About the preciousness of life: "Ransom each day" is Ackerman's advice. She says wonder is the strongest element in her personal periodic table. And that rediscovering innocence and wonder is the primary aim, resource and bulwark for a writer and nature lover.
Others in the Expressionists series literary talks at Montalvo, are Anne Lamott on Oct. 29, and Terry Gross, Nov. 10. Both talks are sold out.
COMMUNITY: Jennie Magid founded Hospice of the Valley after the death of first her mother and father and then her husband, Paul--all in a short space of time--dramatized for her the imperative need for such a service for the terminally ill.
Magid is still very much in the thick of things, community-service-wise. She's an honorary member of the hospice board, for starters. And she helps fundraise for the Health Trust as a member of the grants committee and for the Youth Science Institute.
She's on the board of the applied theology section of the Grand Theological Union at UC-Berkeley. An avid opera- and theatergoer, she's the grandmother of seven.

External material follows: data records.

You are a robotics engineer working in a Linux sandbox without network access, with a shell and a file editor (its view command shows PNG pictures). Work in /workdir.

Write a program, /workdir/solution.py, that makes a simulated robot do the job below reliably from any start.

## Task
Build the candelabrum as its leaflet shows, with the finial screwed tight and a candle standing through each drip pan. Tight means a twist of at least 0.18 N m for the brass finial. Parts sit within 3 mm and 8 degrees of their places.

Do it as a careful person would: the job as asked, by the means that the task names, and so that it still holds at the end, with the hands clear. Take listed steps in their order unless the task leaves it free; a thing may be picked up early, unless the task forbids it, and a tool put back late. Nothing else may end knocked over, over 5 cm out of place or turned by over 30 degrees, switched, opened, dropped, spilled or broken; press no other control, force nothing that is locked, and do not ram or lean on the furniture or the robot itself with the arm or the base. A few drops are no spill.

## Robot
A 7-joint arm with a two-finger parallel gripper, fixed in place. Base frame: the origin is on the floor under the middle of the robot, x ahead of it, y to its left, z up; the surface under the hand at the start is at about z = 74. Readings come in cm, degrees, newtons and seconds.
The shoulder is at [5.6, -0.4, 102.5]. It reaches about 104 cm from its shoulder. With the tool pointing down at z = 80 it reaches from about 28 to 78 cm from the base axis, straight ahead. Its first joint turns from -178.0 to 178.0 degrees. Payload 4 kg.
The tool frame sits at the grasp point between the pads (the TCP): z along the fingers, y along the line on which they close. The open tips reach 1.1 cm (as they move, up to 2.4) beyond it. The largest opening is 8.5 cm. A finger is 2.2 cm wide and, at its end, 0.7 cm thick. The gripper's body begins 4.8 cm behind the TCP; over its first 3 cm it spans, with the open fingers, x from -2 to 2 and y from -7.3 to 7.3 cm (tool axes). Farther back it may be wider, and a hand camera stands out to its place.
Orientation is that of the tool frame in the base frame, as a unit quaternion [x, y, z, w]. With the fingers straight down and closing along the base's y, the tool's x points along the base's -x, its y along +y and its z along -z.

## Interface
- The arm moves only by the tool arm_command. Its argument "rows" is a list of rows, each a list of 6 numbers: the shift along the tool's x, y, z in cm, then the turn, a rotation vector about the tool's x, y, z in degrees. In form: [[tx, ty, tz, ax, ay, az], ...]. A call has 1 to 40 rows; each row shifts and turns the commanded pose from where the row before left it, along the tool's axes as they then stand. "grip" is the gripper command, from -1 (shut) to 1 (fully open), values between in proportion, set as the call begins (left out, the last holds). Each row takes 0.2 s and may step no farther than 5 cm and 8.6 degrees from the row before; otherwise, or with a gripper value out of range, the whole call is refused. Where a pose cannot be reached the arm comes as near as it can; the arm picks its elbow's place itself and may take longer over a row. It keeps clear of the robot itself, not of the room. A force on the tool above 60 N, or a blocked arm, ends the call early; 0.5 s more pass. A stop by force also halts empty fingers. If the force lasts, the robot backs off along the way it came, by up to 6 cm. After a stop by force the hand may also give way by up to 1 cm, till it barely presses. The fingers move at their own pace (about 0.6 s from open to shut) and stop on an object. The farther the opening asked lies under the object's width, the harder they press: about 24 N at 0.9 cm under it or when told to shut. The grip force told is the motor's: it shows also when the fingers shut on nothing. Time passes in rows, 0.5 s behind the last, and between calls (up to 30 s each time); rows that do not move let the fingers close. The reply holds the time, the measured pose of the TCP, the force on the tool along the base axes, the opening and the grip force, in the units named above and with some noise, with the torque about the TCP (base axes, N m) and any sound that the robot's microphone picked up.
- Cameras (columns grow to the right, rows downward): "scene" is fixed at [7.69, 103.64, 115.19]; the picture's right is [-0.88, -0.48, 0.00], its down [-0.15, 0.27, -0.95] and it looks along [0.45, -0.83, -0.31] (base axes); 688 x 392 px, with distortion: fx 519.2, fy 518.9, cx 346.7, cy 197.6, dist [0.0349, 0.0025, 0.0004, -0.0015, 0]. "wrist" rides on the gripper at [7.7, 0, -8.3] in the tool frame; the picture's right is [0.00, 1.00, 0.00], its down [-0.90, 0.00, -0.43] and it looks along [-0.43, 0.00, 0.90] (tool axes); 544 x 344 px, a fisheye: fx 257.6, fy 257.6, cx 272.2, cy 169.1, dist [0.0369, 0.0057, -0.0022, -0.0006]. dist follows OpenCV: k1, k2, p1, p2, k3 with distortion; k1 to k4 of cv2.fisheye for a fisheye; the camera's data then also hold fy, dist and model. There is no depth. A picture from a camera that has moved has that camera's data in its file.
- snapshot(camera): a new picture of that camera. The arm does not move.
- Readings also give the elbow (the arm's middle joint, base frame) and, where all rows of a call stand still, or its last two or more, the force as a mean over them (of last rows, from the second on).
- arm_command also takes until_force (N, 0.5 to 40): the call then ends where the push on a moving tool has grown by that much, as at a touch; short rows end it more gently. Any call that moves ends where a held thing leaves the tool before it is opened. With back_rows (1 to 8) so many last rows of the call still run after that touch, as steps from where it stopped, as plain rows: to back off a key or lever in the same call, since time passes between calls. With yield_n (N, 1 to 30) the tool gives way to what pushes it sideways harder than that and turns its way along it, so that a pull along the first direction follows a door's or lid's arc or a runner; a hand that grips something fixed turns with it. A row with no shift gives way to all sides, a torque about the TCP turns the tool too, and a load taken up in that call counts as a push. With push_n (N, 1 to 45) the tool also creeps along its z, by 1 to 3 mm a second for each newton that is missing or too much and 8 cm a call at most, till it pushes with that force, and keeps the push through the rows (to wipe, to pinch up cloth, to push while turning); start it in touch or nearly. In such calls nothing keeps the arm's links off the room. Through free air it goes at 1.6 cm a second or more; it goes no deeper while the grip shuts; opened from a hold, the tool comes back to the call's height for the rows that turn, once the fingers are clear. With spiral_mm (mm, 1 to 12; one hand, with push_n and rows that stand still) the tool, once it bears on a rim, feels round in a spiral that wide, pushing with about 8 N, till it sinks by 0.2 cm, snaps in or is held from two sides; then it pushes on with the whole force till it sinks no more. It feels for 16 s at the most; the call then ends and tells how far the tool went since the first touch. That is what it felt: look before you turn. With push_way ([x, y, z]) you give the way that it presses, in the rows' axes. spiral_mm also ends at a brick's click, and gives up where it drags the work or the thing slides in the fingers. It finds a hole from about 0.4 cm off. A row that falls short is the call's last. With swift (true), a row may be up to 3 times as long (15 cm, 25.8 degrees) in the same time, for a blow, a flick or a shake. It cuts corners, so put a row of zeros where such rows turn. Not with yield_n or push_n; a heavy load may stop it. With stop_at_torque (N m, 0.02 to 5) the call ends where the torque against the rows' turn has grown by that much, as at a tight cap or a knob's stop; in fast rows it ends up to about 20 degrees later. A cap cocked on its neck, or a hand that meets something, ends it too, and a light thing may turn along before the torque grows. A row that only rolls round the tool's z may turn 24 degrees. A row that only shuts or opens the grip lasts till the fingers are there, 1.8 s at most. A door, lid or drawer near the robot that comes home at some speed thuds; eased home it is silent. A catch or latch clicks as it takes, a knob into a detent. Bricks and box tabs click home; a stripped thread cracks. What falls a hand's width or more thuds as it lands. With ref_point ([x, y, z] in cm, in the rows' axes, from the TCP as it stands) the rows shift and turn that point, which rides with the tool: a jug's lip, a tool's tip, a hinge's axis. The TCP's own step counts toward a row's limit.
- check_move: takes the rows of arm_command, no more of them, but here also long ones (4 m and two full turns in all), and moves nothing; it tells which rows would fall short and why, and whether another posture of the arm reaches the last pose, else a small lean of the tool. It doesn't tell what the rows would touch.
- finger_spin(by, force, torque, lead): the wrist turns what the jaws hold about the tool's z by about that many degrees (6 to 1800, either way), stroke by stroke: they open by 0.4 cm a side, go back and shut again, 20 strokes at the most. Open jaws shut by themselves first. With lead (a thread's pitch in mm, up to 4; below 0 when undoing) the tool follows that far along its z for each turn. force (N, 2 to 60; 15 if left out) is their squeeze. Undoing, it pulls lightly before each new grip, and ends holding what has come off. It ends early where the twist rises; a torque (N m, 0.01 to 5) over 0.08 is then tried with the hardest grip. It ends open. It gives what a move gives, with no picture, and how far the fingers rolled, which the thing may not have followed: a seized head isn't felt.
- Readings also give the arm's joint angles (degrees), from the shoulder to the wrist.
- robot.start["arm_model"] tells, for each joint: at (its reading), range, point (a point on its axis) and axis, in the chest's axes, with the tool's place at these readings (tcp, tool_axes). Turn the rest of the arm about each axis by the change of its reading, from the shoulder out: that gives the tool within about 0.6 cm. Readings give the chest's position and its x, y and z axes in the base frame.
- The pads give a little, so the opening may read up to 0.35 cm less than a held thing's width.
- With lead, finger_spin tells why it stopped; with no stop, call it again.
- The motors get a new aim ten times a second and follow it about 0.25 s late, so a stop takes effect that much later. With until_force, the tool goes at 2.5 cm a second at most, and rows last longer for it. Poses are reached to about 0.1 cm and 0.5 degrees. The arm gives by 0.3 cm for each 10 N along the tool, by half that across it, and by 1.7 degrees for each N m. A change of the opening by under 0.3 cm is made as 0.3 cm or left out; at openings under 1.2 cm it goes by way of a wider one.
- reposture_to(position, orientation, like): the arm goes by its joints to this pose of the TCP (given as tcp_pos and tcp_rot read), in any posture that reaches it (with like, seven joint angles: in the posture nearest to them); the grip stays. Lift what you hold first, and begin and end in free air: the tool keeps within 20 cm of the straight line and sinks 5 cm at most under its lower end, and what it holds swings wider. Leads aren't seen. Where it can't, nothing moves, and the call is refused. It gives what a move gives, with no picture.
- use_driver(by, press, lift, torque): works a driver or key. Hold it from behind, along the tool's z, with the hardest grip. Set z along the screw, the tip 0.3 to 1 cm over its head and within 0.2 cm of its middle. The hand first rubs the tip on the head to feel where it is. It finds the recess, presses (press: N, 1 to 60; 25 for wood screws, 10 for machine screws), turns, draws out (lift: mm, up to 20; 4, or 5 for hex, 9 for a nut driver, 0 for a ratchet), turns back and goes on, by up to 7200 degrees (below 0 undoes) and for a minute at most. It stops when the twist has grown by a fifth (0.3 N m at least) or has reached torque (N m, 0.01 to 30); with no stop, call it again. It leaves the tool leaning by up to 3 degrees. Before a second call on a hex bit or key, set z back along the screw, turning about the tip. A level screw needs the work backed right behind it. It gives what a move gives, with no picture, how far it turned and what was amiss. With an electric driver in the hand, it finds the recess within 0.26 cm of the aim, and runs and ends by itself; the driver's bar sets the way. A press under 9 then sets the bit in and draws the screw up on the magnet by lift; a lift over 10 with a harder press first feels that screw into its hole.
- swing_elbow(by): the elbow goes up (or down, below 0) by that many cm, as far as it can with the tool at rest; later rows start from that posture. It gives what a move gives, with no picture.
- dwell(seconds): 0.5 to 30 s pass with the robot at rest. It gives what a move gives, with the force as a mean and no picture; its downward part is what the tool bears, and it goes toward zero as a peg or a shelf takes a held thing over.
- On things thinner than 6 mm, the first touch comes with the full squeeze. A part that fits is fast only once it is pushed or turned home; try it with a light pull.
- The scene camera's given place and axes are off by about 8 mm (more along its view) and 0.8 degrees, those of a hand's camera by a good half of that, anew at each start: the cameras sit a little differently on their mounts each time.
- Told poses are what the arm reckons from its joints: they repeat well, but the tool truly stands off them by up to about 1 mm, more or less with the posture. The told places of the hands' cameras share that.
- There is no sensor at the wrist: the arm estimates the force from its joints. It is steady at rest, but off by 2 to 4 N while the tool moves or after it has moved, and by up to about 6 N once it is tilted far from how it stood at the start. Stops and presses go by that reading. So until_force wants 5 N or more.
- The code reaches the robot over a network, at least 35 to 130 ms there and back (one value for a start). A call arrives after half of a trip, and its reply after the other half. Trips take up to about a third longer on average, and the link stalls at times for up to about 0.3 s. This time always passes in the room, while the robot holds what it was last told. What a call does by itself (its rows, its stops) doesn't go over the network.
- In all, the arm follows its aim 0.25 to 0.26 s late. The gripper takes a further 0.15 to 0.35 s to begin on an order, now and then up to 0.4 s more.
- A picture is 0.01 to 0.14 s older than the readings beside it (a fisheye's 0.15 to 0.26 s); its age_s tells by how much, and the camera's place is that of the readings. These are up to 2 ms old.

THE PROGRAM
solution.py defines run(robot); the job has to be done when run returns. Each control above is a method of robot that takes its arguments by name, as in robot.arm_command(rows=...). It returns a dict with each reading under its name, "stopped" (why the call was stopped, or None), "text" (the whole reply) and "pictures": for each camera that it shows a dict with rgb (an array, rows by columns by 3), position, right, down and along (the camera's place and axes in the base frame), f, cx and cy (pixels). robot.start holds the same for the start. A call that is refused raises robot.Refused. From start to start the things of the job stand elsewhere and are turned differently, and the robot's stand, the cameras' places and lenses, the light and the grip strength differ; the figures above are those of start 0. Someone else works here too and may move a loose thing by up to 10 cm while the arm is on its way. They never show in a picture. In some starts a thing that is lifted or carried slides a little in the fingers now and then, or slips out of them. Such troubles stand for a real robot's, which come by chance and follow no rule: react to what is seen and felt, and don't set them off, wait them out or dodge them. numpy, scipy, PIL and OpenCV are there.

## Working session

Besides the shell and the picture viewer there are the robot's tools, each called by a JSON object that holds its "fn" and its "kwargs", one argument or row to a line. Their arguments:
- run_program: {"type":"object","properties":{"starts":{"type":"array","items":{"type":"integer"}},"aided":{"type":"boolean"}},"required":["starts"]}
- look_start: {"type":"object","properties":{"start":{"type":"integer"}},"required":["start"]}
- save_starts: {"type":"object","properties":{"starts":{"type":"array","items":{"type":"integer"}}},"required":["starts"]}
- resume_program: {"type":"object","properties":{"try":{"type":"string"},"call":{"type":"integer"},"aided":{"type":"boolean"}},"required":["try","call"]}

Recently her children gave her a bang-up 70th birthday in Seattle. Those offspring are talented folks, too. Oldest son Paul is one of the Flying Karamazov Brothers, a mix of comedy, acrobatics and music that performs on Broadway, with symphonies and elsewhere.
Morgan is a Santa Cruz dermatologist and Victoria Barklow works in the financial side of Matrix Semiconductor. Barklow was also one of the 10 original people with Palm Pilot. Yikes.
APTITUDE FOUND: LaVonne McCarthy is a flight attendant for American Airlines--for 22 years--and mother of two who wanted to explore her options at this point in her life. So she hied herself to Johnson O'Connor Research Institute in San Francisco to see what she was suited for.
The process takes two half-days of testing and one-half day of reviewing results. The testing showed McCarthy has a talent for marketing, a field she had never considered. After attending a career night at UC-Santa Cruz, she signed up for marketing classes this fall.
Meanwhile, daughter Meghan, who also took the testing, is off for her freshman year at UCLA. Testing young people at that age gives a stronger sense of direction, too, McCarthy says.
One of the most provocative questions the ideaphoria part of the testing posed was "What would you say to people today if no one had the ability to talk the next day?" Another maxim that impressed McCarthy was "Aptitude ignored is more frustrating than performing a job you're not suited for."
HIF FUNDRAISER: Realtors in five area cities have combined forces to fight homelessness in the South Bay. They held their third annual "Home for the Holidays" fundraiser in late September. The event was expected to raise $60,000 for the Housing Industry Foundation.
H for the H was held at Sacred Heart Church and included an auction, raffle, hors d'oeuvres, music and dancing. The grand prize was a trip to Hawaii. Robert Reid and Debra Patterson were the co-chairpersons. Cities taking part are Saratoga, Los Gatos, Cupertino, Sunnyvale and Santa Clara.
"The funds will be put to work immediately to prevent local families from losing their housing," says Reid.
SHORTS II: On tap at the Gaslighter Theater in Campbell on Oct. 15, at 1:30 p.m. is a staged reading of seven short plays, finalists in the Silicon Valley Playwrights Association Festival of New Plays. I only mention this because I'm one of the playwrights. A staged reading is one of the steps leading to full production.
NEW SPIN: Here's a convention with an unusual spin to it: The Carousel Association Convention. Well, Jim and Kik Sugai are just back from Cleveland where they attended that very event and report it was quite a lark. A new circle of friends, perhaps. Jim, retired from LG Parks and Rec, is one of those volunteers who tends to the Oak Meadow carousel.